Determining character frequency in a string (Javascript)

Question

I'm working on a solution for determining character frequency in a string. The characters are being added to my object properly but all counts end up as NaN. (I think I'm taking a less efficient approach by splitting the string into an array of characters, but I'd like to solve this approach nonetheless.)

var charFreq = function (frequencyString) {
    var stringArray = frequencyString.split("");
    var frequencies = {};
    for (var k in stringArray) {
        var nowLetter = stringArray[k];
        if (stringArray.hasOwnProperty(k)) {
            frequencies[nowLetter] += 1;
        }
    }
    return frequencies;
}

charFreq("what is the reason for this"); 

Answer 1

function calculateFrequency(string) {
const alphabet ='abcdefghijklmnopqrstuvwxyz'
const alphabetUp = alphabet.toUpperCase()
let freq=[26] 
for(let i in alphabet){
   freq[i]=0
    for(let j in string ){
         if(alphabet[i] == string[j] || alphabetUp[i] == string[j] ){
        freq[i] = freq[i] + 1
        }
    }

    if(freq[i] != 0){
        console.log(alphabet[i] + ' : ' + freq[i])
    }
 }
}

This approach gives character count irrespective of case (upper-lower)

Answer 2

function highestFreqChar(str) {
    var charMap = {};
  for (var i=0; i<str.length; i++) {
    var character = str.charAt(i);
    if (charMap[character]) {
        charMap[character]++;
    } else {
        charMap[character] = 1;
    }
  }

  var max = -1;
  var result = "";
  for (var j=0; j<str.length; j++) {
    if (max < charMap[str.charAt(j)]) {
        max = charMap[str.charAt(j)];
      result = str.charAt(j);
    }
  }
  return {result : result, charmap: charMap};
}

Answer 3

An Introduction to Functional Programming - Coding School Presentation with fat arrows =>:

var charFreq = (string) =>
   string
        .split('')
        .sort()
        .join('')
        .match(/(\w)\1*/g)
        .map(letters => [letters[0], letters.length])
        .sort((a,b) => {
                return a[1] !== b[1] ? (a[1] < b[1]) : (a[0] > b[0]);
        })

console.log(charFreq('what is the reason for this'));

Answer 4

You can step through the characters without making an array.
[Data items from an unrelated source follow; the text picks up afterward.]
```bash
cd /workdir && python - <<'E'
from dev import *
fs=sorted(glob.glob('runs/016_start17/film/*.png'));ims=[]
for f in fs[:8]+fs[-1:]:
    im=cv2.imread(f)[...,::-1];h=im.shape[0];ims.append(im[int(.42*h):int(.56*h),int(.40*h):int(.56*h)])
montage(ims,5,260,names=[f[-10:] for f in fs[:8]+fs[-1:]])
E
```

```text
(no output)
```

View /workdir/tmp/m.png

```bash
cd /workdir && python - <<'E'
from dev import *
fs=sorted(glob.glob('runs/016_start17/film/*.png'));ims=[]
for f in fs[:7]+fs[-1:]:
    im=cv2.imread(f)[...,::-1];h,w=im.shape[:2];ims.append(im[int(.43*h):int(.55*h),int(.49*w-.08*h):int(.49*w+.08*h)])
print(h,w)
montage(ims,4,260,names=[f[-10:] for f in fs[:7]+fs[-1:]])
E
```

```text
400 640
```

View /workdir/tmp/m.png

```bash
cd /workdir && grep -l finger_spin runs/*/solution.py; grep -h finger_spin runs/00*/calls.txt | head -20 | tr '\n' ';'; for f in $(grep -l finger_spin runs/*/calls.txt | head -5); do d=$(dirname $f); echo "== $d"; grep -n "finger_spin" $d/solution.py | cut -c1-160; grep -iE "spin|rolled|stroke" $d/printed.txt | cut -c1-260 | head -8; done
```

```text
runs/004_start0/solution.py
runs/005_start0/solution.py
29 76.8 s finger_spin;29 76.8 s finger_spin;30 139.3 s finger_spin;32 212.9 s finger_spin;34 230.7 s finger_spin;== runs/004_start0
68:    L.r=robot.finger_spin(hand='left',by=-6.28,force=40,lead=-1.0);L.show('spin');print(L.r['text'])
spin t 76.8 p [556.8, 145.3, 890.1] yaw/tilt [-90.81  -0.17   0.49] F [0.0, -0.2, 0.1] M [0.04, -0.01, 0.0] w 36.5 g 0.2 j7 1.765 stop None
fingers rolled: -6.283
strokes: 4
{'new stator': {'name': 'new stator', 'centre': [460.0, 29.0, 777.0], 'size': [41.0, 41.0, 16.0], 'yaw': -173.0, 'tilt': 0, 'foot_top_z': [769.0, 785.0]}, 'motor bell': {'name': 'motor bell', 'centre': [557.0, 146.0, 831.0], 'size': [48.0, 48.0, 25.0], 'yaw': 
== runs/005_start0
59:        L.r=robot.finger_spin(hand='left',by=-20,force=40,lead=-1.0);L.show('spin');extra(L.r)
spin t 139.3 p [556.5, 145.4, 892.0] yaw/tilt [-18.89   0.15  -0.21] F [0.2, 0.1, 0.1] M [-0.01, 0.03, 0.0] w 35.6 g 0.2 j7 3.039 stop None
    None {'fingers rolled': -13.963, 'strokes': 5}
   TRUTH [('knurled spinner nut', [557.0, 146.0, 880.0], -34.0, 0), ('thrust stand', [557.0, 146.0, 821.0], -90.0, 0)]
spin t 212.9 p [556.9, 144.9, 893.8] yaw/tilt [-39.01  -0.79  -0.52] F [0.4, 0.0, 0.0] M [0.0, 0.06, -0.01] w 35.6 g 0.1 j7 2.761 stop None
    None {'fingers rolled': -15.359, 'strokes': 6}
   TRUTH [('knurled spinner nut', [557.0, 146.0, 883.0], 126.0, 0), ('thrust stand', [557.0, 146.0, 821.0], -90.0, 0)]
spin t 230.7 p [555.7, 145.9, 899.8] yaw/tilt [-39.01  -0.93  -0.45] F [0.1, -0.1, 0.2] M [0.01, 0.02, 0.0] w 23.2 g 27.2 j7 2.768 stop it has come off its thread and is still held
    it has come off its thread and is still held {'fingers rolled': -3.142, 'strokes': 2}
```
var charFreq= function(frequencyString){
    var next, i= 0, frequencies= {},
    L= frequencyString.length;
    while(i<L){
        next= frequencyString.charAt(i++);
        if(!frequencies[next]) frequencies[next]= 0;
        ++frequencies[next];
    }
    return frequencies;
}

//demo 
JSON.stringify(charFreq("what is the reason for this"));

/*  returned value: (String)
{"w":1,"h":3,"a":2,"t":3," ":5,"i":2,"s":3,"e":2,"r":2,"o":2,"n":1,"f":1}

*/

Answer 5

frequencies[nowLetter] is undefined in your code.

A better approach:

function charFreq(txt){
    var obj = {};
    for(var i = 0; i < txt.length; i++){
        obj[txt[i]] = ++obj[txt[i]]||1;
    }
    return obj;
}

Answer 6

There are many approaches, especially if efficiency is not a concern:

var frequencies = function (s) {
    var f = {};
    s.split("").forEach(function (e, i, a) {
        f[e] = f[e] || 0;
        f[e] += 1;
    });
    return f;
}

And calling frequencies("thiss") would result in Object {t: 1, h: 1, i: 1, s: 2}.

Answer 7

Because the property values in frequencies have an initial value of undefined and undefined + 1 == NaN

Try code like this:

var charFreq = function (frequencyString) {
    var stringArray = frequencyString.split("");
    var frequencies = {};
    for (var k in stringArray) {
        var nowLetter = stringArray[k];
        if (stringArray.hasOwnProperty(k)) {

            // One way to initialize the value -- not the only way.
            if (!frequencies[nowLetter]) {
              frequencies[nowLetter] = 0;
            }

            frequencies[nowLetter] += 1;
        }
    }
    return frequencies;
}

Answer 8

Your frequencies is an object and when you access

frequencies[nowLetter] += 1;

you are accessing a previously unavailable property like frequencies.a which will be undefined. Hence you are getting NaN.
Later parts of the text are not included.